A Polícia Civil de São José dos Campos realizou na manhã desta quinta-feira (27) a Operação Ultravale. A ação teve como alvo uma organização criminosa envolvida em lavagem de dinheiro, que utilizava refugiados sírios como laranjas e mantinha vínculos com o Primeiro Comando da Capital (PCC) e o Hezbollah. Dinheiro em espécie, cartões de crédito, celulares e um carro avaliado em mais de 600 mil estão entre os objetos apreendidos.
De acordo com as investigações, o grupo adotada métodos sofisticados para a prática de lavagem de dinheiro por meio da cooptação de refugiados sírios para figurarem como sócios e administradores de empresas de fachada, usadas para movimentar todo o dinheiro arrecadado.
Essas empresas simulavam legalidade e utilizavam dados artificiais para obter empréstimos e créditos no mercado financeiro, encerrando as atividades logo após a liberação dos recursos, gerando prejuízos milionários às instituições financeiras. Em troca, os refugiados recebiam pagamentos mensais, enquanto os verdadeiros operadores permaneciam ocultos.
Além das sucessivas criações de empresas, o esquema criminoso envolvia movimentações bancárias incompatíveis com a renda declarada e contratos fictícios. Relatórios do COAF (Conselho de Controle de Atividades Financeiras) apontaram que o grupo manteve transações financeiras com pessoas jurídicas vinculadas ao PCC, além de movimentações com indivíduos listados pelo OFAC (Office of Foreign Assets Control), órgão do Departamento do Tesouro dos Estados Unidos, como integrantes de células terroristas associadas ao Hezbollah. “Esses vínculos internacionais reforçam a gravidade e o caráter transnacional do esquema criminoso”, destacou os investigadores.

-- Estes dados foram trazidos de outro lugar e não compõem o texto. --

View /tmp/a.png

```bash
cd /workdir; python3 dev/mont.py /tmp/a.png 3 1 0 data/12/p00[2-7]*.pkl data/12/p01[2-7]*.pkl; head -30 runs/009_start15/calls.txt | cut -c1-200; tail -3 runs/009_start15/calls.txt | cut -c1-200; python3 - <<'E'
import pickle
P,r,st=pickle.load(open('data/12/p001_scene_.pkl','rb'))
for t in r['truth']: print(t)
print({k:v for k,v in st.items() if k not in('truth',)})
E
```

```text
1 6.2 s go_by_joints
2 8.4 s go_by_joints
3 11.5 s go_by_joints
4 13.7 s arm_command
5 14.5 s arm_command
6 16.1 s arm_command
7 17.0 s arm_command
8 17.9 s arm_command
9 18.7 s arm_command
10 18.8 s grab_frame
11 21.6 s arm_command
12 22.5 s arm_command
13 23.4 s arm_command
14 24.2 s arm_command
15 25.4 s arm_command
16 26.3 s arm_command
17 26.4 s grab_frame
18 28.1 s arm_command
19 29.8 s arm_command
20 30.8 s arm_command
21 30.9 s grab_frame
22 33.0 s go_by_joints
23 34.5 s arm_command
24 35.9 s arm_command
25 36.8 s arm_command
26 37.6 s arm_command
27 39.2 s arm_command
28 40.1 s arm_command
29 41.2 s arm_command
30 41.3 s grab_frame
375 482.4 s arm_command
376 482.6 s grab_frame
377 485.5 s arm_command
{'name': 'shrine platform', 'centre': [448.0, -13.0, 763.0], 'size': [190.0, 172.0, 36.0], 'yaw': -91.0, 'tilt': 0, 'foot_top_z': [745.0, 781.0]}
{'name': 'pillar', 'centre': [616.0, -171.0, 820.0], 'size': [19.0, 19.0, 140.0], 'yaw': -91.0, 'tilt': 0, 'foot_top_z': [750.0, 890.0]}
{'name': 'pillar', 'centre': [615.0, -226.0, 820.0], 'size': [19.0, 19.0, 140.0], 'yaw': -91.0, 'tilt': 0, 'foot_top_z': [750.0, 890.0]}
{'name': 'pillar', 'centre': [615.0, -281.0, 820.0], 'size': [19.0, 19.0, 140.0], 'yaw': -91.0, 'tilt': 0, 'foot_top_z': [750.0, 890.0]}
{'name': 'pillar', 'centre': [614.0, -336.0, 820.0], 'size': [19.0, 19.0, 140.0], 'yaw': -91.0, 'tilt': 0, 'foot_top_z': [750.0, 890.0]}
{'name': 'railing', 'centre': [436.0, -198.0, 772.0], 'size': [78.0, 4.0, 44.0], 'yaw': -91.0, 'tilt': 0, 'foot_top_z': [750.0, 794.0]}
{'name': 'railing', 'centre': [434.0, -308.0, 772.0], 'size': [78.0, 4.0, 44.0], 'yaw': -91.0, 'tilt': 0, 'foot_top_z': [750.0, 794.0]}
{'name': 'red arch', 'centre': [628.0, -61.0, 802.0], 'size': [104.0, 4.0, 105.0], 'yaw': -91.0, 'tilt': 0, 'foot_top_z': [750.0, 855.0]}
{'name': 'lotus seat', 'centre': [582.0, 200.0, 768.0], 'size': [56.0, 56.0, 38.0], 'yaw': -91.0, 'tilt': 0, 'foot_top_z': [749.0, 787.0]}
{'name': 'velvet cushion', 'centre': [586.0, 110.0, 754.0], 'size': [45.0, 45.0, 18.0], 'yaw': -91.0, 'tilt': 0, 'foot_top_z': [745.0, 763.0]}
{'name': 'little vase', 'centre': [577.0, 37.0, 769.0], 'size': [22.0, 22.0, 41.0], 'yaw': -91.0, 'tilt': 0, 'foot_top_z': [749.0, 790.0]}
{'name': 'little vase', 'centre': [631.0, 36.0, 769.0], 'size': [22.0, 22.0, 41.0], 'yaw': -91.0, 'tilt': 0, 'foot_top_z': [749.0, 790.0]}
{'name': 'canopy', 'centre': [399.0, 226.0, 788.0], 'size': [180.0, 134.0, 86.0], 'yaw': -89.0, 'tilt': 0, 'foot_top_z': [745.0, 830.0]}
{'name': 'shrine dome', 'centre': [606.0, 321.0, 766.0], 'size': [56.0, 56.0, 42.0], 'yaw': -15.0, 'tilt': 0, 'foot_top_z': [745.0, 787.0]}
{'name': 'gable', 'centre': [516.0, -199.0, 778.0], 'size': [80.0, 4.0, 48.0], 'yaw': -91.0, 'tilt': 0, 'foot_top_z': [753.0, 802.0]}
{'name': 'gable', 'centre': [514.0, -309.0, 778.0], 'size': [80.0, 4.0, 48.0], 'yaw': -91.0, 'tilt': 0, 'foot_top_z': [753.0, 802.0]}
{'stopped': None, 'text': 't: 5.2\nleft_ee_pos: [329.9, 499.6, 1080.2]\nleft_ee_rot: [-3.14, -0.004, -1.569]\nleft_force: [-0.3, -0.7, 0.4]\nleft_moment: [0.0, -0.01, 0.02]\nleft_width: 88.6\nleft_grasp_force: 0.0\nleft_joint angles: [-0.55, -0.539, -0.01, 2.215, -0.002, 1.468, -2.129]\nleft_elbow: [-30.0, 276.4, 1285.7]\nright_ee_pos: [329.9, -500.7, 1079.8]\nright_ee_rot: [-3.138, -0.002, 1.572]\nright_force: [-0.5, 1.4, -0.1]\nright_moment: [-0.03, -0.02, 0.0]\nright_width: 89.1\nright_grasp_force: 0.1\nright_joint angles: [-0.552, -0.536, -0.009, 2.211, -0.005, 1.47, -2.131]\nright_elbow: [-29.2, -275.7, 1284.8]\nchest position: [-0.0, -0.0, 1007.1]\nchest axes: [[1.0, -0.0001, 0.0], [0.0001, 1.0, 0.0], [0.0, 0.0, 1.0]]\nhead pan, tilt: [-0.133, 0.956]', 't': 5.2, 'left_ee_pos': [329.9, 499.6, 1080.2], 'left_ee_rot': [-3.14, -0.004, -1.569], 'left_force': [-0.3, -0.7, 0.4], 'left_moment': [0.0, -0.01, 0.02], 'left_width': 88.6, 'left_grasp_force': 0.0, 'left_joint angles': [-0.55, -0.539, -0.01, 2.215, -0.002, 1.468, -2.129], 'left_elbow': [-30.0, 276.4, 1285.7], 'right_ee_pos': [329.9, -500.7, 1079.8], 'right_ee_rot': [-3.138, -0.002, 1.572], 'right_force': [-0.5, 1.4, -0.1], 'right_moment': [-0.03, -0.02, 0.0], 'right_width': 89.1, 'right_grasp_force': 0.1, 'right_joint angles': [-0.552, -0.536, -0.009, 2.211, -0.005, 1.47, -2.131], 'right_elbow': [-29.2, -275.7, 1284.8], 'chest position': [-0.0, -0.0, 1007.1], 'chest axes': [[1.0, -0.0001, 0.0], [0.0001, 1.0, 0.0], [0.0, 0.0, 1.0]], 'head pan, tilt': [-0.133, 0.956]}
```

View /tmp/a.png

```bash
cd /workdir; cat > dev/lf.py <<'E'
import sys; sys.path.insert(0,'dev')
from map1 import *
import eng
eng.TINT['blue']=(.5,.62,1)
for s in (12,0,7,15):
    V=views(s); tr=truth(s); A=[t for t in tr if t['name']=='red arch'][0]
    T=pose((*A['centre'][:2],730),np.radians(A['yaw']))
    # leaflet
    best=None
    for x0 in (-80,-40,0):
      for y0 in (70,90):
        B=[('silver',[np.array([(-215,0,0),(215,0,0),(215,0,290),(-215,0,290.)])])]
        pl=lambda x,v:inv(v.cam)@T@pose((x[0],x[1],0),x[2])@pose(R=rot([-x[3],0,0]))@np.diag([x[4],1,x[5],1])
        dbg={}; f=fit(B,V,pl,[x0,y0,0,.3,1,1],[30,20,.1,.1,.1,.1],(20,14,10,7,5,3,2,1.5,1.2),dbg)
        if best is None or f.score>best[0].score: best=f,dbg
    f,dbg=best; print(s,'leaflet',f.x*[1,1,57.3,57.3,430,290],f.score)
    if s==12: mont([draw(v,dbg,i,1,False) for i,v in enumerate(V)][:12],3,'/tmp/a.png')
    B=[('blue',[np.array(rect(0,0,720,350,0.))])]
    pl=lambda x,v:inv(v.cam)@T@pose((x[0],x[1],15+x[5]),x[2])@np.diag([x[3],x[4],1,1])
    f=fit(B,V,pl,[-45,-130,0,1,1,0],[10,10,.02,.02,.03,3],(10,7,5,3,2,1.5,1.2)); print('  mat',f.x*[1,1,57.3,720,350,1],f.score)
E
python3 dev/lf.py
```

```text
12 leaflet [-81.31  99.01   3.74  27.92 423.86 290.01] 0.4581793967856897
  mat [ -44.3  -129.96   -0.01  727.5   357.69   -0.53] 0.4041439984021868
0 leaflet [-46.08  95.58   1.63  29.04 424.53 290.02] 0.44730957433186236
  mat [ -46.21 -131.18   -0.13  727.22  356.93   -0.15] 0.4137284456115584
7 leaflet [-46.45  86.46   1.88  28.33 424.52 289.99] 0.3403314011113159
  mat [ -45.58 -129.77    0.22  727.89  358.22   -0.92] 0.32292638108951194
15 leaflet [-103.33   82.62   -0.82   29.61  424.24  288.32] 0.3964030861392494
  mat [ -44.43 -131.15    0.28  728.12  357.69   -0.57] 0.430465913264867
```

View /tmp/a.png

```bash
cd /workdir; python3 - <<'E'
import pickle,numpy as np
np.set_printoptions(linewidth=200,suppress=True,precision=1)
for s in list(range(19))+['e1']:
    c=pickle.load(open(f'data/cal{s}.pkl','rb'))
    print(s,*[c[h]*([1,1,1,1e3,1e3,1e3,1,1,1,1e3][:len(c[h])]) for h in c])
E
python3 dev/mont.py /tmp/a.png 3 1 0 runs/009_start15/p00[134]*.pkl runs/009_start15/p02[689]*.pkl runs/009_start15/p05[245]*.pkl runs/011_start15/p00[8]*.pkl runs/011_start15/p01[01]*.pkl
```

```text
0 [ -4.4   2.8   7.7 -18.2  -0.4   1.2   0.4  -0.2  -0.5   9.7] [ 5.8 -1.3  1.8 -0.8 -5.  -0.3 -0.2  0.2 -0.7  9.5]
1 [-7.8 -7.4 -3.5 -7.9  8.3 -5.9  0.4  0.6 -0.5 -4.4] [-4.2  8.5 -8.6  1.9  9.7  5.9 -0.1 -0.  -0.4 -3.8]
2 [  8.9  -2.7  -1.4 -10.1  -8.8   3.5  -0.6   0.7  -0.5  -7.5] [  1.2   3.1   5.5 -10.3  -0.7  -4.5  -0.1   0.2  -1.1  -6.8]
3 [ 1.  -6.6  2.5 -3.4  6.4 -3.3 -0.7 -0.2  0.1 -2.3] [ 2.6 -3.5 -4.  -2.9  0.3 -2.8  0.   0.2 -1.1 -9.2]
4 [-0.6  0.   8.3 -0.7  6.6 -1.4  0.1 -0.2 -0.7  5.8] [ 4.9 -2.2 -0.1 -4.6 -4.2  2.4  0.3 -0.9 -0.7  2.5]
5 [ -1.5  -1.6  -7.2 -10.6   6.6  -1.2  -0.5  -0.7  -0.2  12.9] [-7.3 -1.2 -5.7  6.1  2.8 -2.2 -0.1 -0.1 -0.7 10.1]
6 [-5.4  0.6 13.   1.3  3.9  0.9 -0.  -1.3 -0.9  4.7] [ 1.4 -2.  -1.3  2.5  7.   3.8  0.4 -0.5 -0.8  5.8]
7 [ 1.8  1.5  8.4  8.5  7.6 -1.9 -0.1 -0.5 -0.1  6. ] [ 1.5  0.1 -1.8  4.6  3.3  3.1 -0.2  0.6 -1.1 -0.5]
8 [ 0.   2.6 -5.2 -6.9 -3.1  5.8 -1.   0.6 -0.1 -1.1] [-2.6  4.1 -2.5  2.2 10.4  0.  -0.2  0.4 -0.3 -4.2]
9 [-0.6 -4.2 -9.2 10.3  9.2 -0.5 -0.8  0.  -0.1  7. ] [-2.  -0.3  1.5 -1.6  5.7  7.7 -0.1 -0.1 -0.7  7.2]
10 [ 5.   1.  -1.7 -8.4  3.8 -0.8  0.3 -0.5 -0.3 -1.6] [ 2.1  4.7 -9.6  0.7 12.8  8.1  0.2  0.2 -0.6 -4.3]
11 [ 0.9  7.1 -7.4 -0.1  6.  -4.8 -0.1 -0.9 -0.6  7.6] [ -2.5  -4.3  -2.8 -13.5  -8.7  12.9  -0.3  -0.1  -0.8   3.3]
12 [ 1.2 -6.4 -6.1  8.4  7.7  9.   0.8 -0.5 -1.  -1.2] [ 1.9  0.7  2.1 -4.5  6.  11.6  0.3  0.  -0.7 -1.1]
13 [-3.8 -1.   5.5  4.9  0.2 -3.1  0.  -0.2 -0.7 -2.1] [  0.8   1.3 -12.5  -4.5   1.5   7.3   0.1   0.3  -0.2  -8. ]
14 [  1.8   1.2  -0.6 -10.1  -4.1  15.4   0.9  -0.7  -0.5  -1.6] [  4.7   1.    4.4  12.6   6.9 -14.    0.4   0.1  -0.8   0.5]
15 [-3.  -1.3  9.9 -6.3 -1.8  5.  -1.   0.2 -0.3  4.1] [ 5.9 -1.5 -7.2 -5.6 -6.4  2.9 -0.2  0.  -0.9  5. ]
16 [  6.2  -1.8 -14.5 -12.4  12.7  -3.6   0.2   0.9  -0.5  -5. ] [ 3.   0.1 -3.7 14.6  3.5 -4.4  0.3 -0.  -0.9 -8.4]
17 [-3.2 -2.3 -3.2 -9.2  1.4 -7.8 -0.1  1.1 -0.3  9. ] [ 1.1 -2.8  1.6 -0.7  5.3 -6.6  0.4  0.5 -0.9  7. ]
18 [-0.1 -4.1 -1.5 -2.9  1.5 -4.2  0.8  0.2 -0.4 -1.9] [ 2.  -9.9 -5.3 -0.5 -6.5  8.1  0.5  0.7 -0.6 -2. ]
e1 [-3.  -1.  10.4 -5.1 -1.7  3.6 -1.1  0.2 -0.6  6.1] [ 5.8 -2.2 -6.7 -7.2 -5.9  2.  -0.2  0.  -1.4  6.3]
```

Durante a operação, foram cumpridos oito mandados de busca e apreensão em imóveis residenciais e comerciais ligados aos investigados em endereços em São Paulo, Capital e em São José dos Campos.
Dentre as apreensões realizadas estão:
-
Um veículo de luxo avaliado em R$ 600 mil;
-
R$ 60 mil em espécie e US$ 20 mil (aproximadamente R$ 100 mil) em moeda estrangeira;
-
Documentos e cartões bancários emitidos em nomes de pessoas de origem árabe;
-
Telefones celulares, tablets e computadores, que passarão por perícia técnica.
Um dos investigados foi preso em flagrante pela posse irregular de arma de fogo e munições. Segundo os agentes, com a operação houve o bloqueio de contas bancárias e o sequestro de bens avaliados em aproximadamente R$ 45 milhões.
De acordo com os investigadores, o nome da operação, Ultravale, faz alusão a uma das empresas de fachada, sediada em São José e que desempenhou papel central no esquema de lavagem de dinheiro.
A ação foi coordenada pelas equipes da 1ª Delegacia de Investigações Gerais (DIG) e da Divisão Especializada de Investigações Criminais (DEIC) de São José dos Campos.